White House Energy Efficiency Plan
by Nate Aden and James Bradbury
Last week, President Obama signed an Executive Order establishing a national goal of deploying 40 gigawatts (GW) of new industrial combined heat and power (CHP) and waste heat recovery (WHR) by the end of 2020, a 56 percent increase from 2010 levels.
The actions outlined by the order will help spur investment in U.S. industrial energy efficiency, which will reduce greenhouse gas emissions, create jobs, and strengthen manufacturing competitiveness by decreasing energy bills.
A Substantial Target
This executive order reinforces domestic energy market and regulatory developments that are converging to make conditions for CHP investments more favorable than they have been for decades. Key contributing factors include federal environmental regulations and rapidly changing energy economics, particularly regarding U.S. shale gas development.
As a result of converging resource, economic, and regulatory circumstances, U.S. base-load power generation capacity is projected to drop just as manufacturing facilities with older boilers are considering compliance options for reducing toxic air emissions. Under the right policy conditions, this confluence of factors can facilitate deployment of natural gas-fired industrial CHP/WHR.

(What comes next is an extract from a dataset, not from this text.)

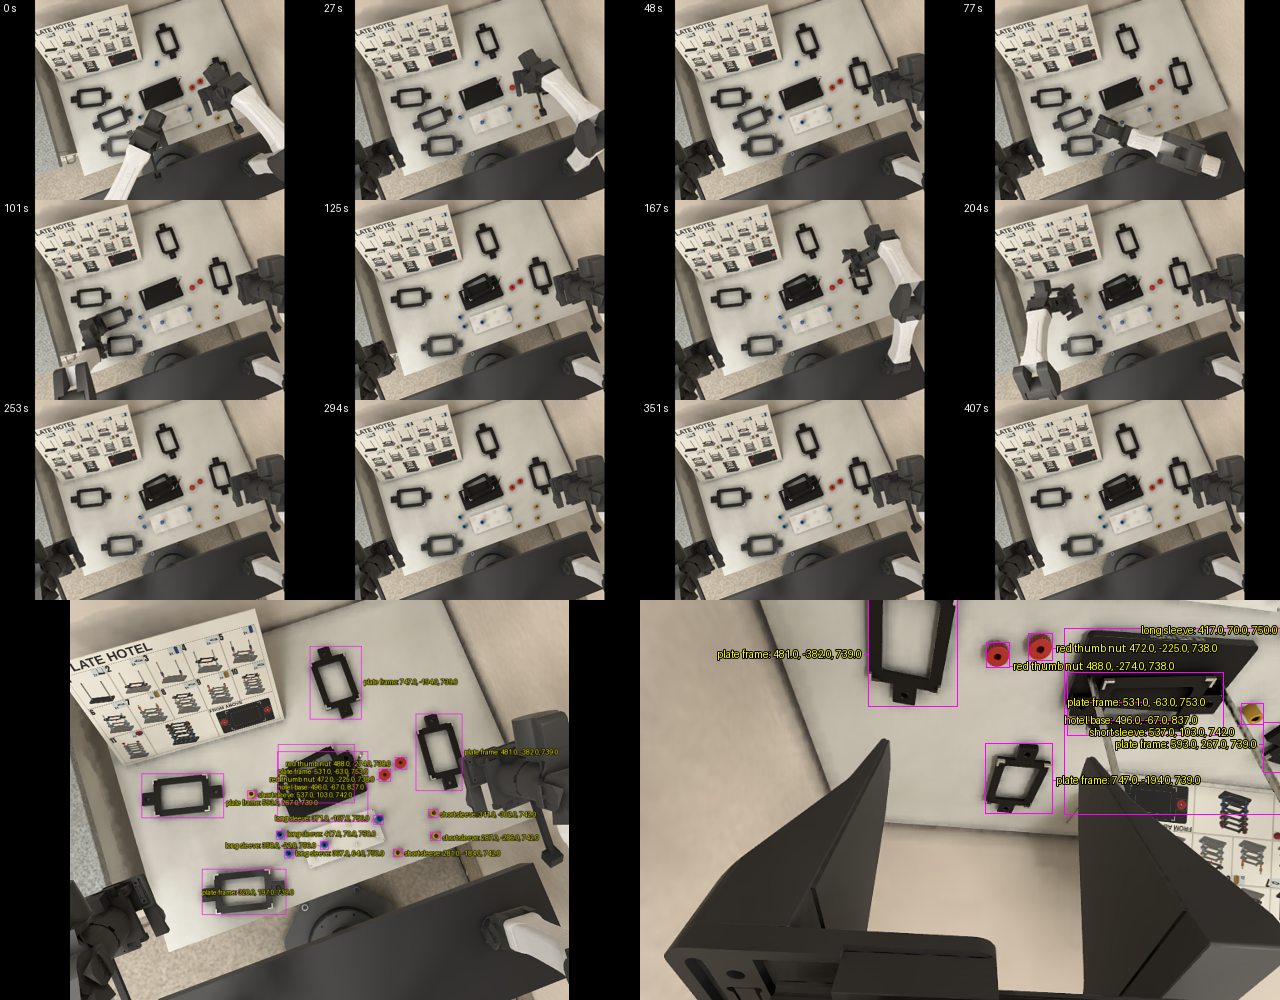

The Oak Ridge National Laboratory estimated in 2008 that CHP amounted to 8.6 percent of U.S. electricity generation capacity and 12.6 percent of electricity generation, compared to Denmark's CHP utilization of more than 50 percent of electricity generation. Reports estimate that the U.S. has approximately 64 GW of remaining industrial CHP technical potential. Within the U.S., the Midwest has particularly large opportunities for increased CHP utilization.
While there is large potential, the ambition of President Obama's 40 GW goal is illustrated by its juxtaposition with the current Department of Energy Annual Energy Outlook 2012 reference case forecast for industrial CHP. As illustrated below, the new CHP goal is 13 percent higher than the reference case forecast for 2020 installed capacity. Achievement of the 2020 CHP goal would result in 56 percent growth of U.S. industry CHP capacity compared to 2010 levels.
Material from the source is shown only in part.